5 Ingredient Rustic Pizza Dough

With the past few weeks being extremely stressful in the midst of school application deadlines, commuting to Abbotsford for full time work, starting a new private practice on the side plus the usual daily to-do’s of being an adult, I’m relying on my baking stress relief muse to get me through the week. For some reason, I find working with yeast-based doughs to be SO fulfilling to relieve the stress – maybe it’s the kneading process, maybe it’s the delicious outcome that I get to gobble up after, who knows! This past week has been messing around with pizza doughs since I LOVE pizza but find the restaurant stuff too greasy/not very balanced plus the costs add up real quick. After several testing batches, I’ve FINALLY come up with this recipe that fits my texture preference by messing around with my preferred water-to-flour ratio – it’ll be my go to for a nomalicious thin crust pizza or a hearty thicker crust. Best part: it only requires 5 ingredients with 2 of them being water and salt!!


As a disclaimer, it may throw some of you off at home at how soft/initially sticky this dough can be. Trust me, it’ll work out! If you have a handy-dandy Kitchenaid or similar mixer, it’ll make the dough forming process easier (although during this stressful period, I enjoy getting my hands a bit dirty!) This batch of dough can make 2 x 9 inch thin crust pizzas or 1 x 9 inch thick crust pizza – the thin crust is crunchy with a minor chew while the thick crust is chewy and filling!
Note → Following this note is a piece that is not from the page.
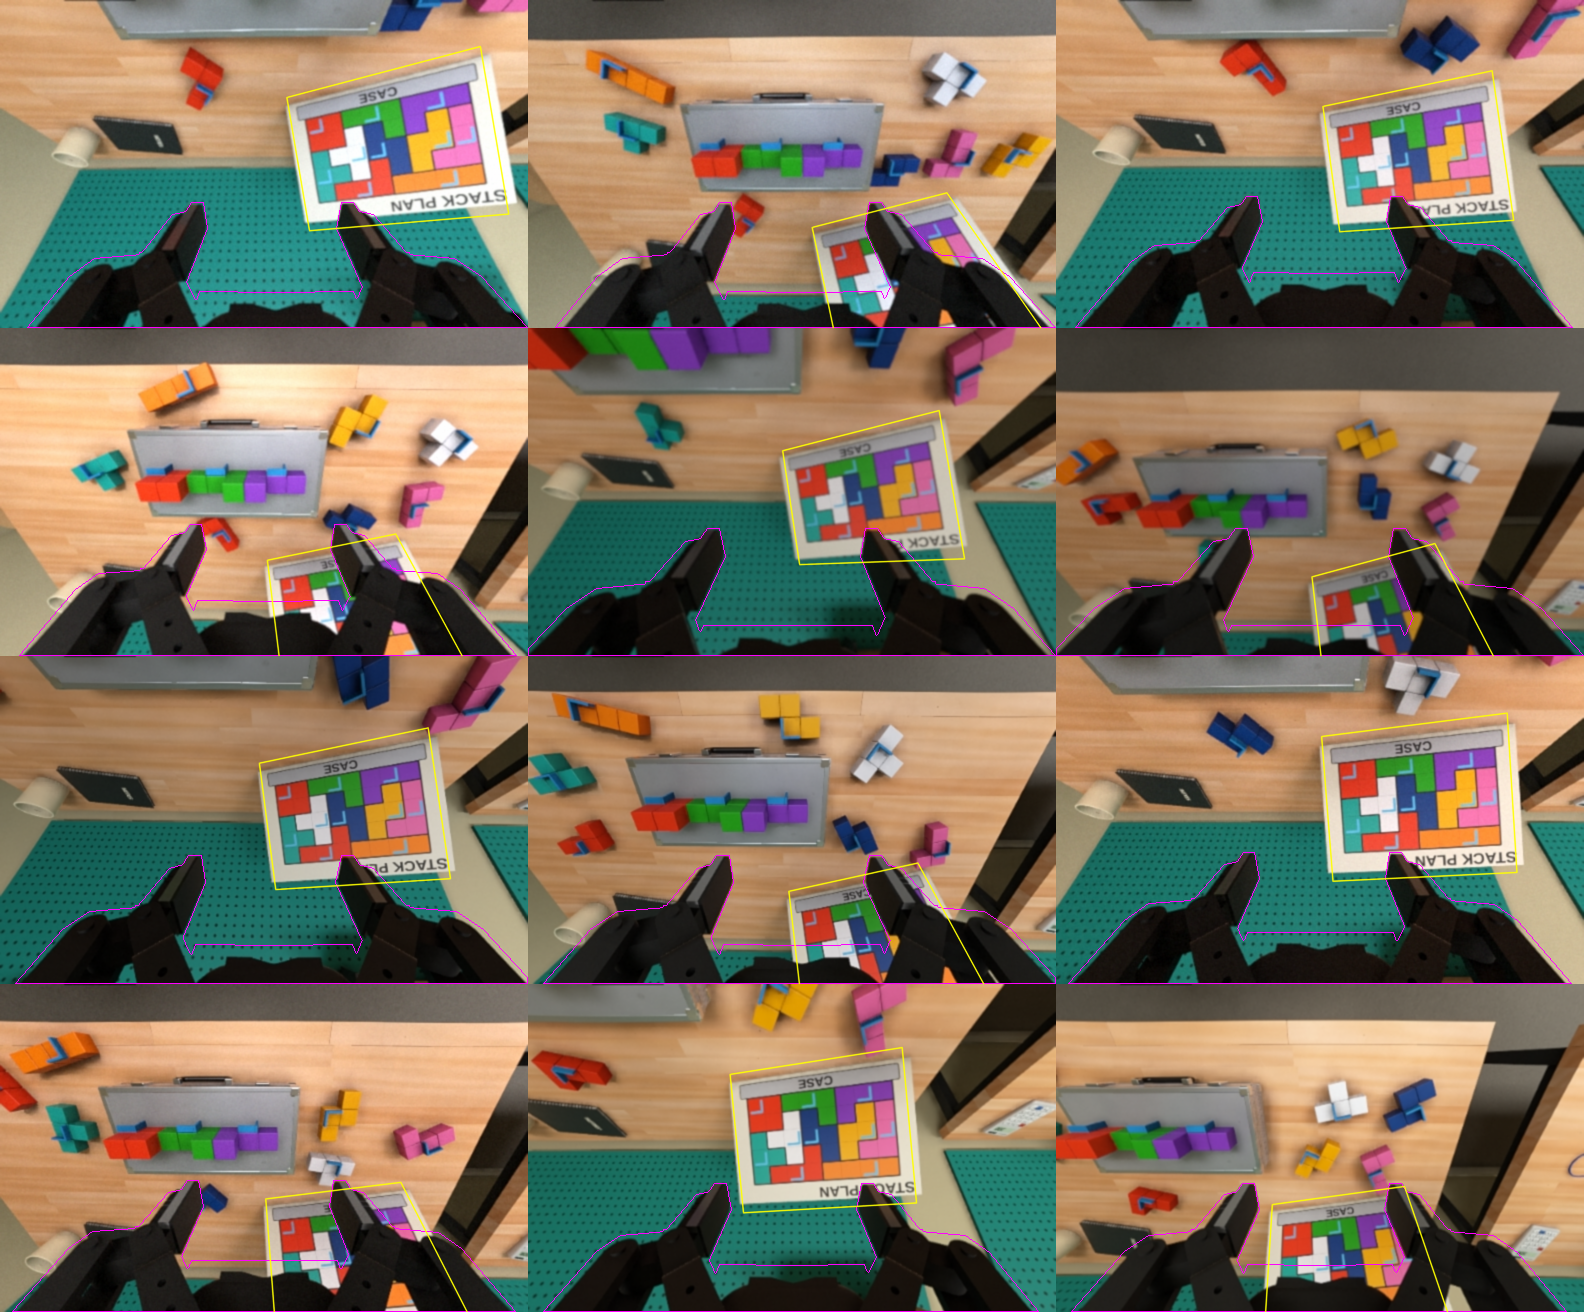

  • 225 mL warm water – the warm water will help the yeast dissolve and activated.
  • 1 tsp (5 mL) sugar
  • 1 tsp (5 mL) traditional yeast (or approx 1/2 a pouch). I purchase jars of yeast since I use it quite often.
  • 2 cups (500 mL) white flour
  • 1 tsp (5 mL) salt

What to do:

  1. In a small bowl, mix together warm water and sugar until dissolved. Add yeast. Allow to sit for approx 5-10 minutes to allow yeast to activate. img_1280-1img_1276
  2. In the meantime, mix together flour and salt in a separate, larger bowl.
  3. Make a well in the center of the flour/salt mixture and add the yeast/water/sugar mixture into it. Using your hands (or the dough-hook attachment of your mixture), start working the mixture until it forms a dry-ish dough. At this point, you can either continue using the mixer and mix for another 5 minutes until the dough is elastic/smooth or transfer the dough onto a well floured surface and knead with your hands until smooth/elastic and not sticky. img_1289img_1309
  4. Transfer this dough into a bowl with some oil at the bottom. Cover with a towel allow to proof (or rise) for about 1 hour – try to keep in a warm environment so the yeast can grow and do it’s thang! See how it doubles in size?img_1312
  5. If using the dough for 2 crusts, cut in half. Using your hands or a rolling pin (I prefer my hands), place onto a pizza pan and cover pan with dough. For thinner crusts, it’s easier manipulating the dough with your hands to get every surface of the pan – plus it looks more rustic!
  6. Top with your fav toppings. Stick into the oven at 450 degress F for 10 minutes (or until the outer crust is golden). img_1327
  7. Cool for 5 minutes once cooked. NOM!

Tips & Tricks:

  • Wanting more fibre in your life? Instead of 100% white flour, try a 50% white flour/ 50% whole wheat flour mix!
  • My go-to pizza topping this week? I tried the classic margarita (as shown about) with a tomato sauce, parmesan cheese, fresh mozza (I got mine from Costco), fresh basil then a drizzle of olive oil. I also did a “fajita” inspired pizza using leftover stuff in the fridge: tomato sauce, chicken breast, caramelized onion/red bell peppers topped with Texx-Mex shredded cheese! This combo worked well for the thick crust.
  • Don’t like the pizza sauces you find in your grocery store. Make your own or use your favourite pasta sauce. I used this one (also something I grab at Costco!)
  • Pizza’s are super easy way to get those veggies in and use random stuff that’s been hanging in your fridge. Stick some tomato sauce or olive oil on the crust and adding toppings based on what you have. You might discover a delicious flavour combo that you never would’ve though would taste delish!
  • Finding the dough a bit sticky? Make sure your working surfaces are well floured. I also found the stickiness helpful for the thin crust and getting a perfect layer of crust throughout the pizza pan.
  • I used a non-stick pizza pan that fits in our toaster oven in this recipe but a traditional pizza pan will work as well!
  • I recommend allowing the pizza to cool before eating. It will allow the toppings to set.. plus no one likes a burned top-of-mouth when eating a super hot slice of pizza!